While many AI researchers suggest that Siri is lagging behind competitors such as Google Assistant and Amazon Alexa, one area in which Apple’s voice assistant clearly has the lead over its competitors is in its extremely wide language support. A new report from Reuters notes that Siri can speak and understand 21 different languages, with localized dialect support for over 36 countries in total. By comparison, Microsoft Cortana supports only eight languages for 13 countries, Google’s Assistant speaks four, and Amazon’s Alexa is limited to only English and German.
Reuters also notes that Siri will also be adding support for Shanghainese, a special dialect of Wu Chinese spoken only around Shanghai.
Alex Acero, the head of Apple’s speech team for Siri, explained to Reuters the process Apple uses in adding new language support to Siri. Acero notes that they begin by bringing in people to read passages in a range of accents and dialects, and then transcribe those passages by hand to provide an exact representation that the system can compare to and learn from. A range of sounds and variety of voices is used to improve recognition quality, and then a language model is built to try and predict typical word sequences.
Apple then deploys “dictation mode” to capture a small percentage of anonymized audio recordings, complete with background noise and mumbled words, which are transcribed by humans, resulting in about a 50 percent reduction in the rate of errors in speech recognition.
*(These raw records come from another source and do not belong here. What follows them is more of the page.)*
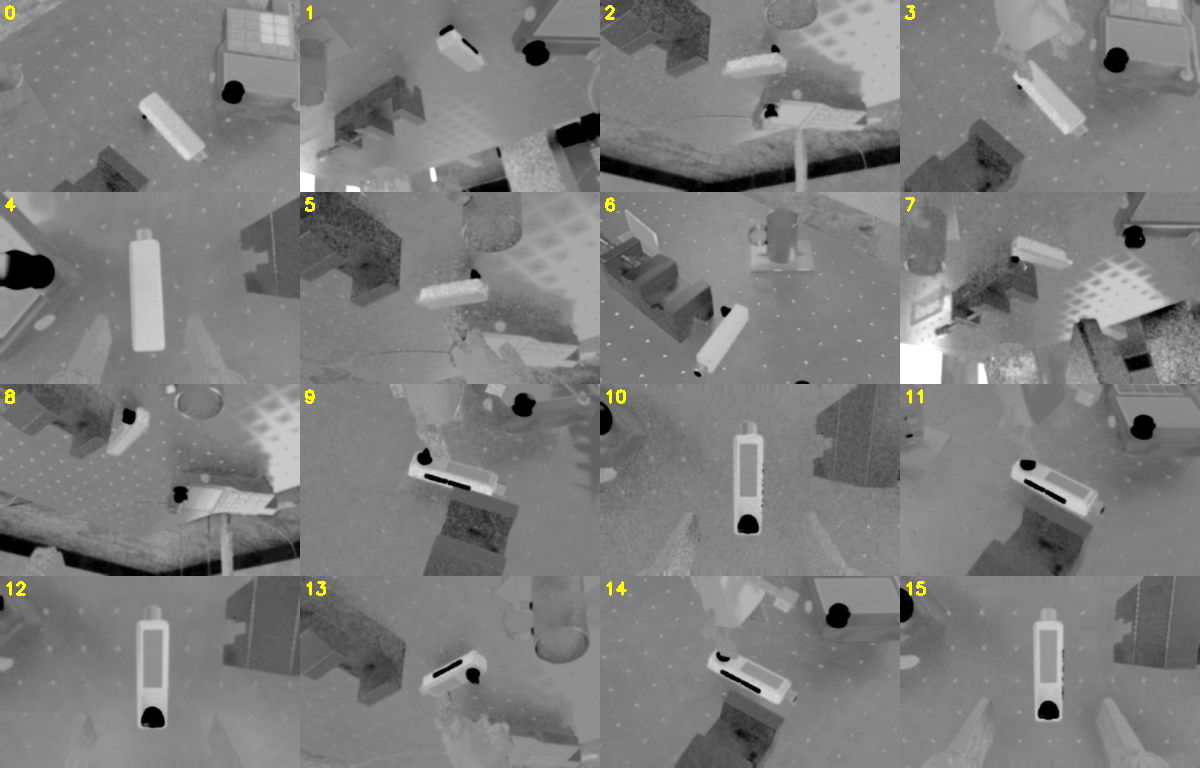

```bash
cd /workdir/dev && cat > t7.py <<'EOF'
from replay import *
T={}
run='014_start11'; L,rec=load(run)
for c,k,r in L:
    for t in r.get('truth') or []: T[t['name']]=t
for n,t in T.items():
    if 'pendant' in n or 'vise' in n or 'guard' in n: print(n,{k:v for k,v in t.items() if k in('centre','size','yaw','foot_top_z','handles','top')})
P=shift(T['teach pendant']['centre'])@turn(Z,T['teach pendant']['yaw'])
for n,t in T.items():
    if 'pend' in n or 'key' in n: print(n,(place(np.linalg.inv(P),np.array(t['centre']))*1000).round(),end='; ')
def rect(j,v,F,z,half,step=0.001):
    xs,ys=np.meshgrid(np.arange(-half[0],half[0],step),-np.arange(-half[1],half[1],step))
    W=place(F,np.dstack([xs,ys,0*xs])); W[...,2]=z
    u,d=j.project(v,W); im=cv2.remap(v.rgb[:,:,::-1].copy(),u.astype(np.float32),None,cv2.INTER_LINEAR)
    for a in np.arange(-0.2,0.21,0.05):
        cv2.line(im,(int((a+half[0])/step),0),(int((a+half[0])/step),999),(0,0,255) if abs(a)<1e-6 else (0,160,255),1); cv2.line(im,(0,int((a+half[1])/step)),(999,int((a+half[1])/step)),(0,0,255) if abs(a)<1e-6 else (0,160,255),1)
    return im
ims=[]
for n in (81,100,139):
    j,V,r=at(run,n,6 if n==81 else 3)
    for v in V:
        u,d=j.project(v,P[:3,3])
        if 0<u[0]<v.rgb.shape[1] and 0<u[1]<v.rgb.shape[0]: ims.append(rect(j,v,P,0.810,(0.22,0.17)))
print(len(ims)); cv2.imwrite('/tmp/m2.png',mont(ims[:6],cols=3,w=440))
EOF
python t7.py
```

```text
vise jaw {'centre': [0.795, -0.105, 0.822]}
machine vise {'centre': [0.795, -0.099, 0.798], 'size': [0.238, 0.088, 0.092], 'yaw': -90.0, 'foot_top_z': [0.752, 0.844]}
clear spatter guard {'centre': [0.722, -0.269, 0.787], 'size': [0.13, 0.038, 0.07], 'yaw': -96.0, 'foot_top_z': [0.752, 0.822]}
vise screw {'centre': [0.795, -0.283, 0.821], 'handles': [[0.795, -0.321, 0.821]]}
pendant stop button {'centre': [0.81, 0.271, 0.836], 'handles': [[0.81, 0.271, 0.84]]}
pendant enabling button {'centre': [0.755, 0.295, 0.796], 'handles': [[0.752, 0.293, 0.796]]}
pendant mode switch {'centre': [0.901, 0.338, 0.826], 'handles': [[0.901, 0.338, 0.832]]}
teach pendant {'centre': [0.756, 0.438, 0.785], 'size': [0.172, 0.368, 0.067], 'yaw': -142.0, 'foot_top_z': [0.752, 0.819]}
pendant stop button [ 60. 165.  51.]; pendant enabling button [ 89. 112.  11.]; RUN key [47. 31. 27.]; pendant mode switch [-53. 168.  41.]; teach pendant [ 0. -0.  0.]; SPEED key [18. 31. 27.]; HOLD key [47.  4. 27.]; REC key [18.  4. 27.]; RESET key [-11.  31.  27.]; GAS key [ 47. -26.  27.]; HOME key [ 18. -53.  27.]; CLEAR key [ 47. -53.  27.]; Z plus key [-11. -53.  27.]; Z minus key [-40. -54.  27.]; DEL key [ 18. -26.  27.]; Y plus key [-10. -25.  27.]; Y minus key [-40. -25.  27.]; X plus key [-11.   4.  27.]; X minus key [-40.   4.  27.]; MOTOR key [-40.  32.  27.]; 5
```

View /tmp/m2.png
One sufficient data has been gathered, Apple records a voice actor to speak for Siri in the new language, and then releases the new language with a list of answers to what Apple expects to be the most common questions. Siri then learns during real-world use about what users ask, and Apple tweaks Siri on an ongoing basis to refine the process and improve the quality of speech recognition and answers, pushing out updates about every two weeks.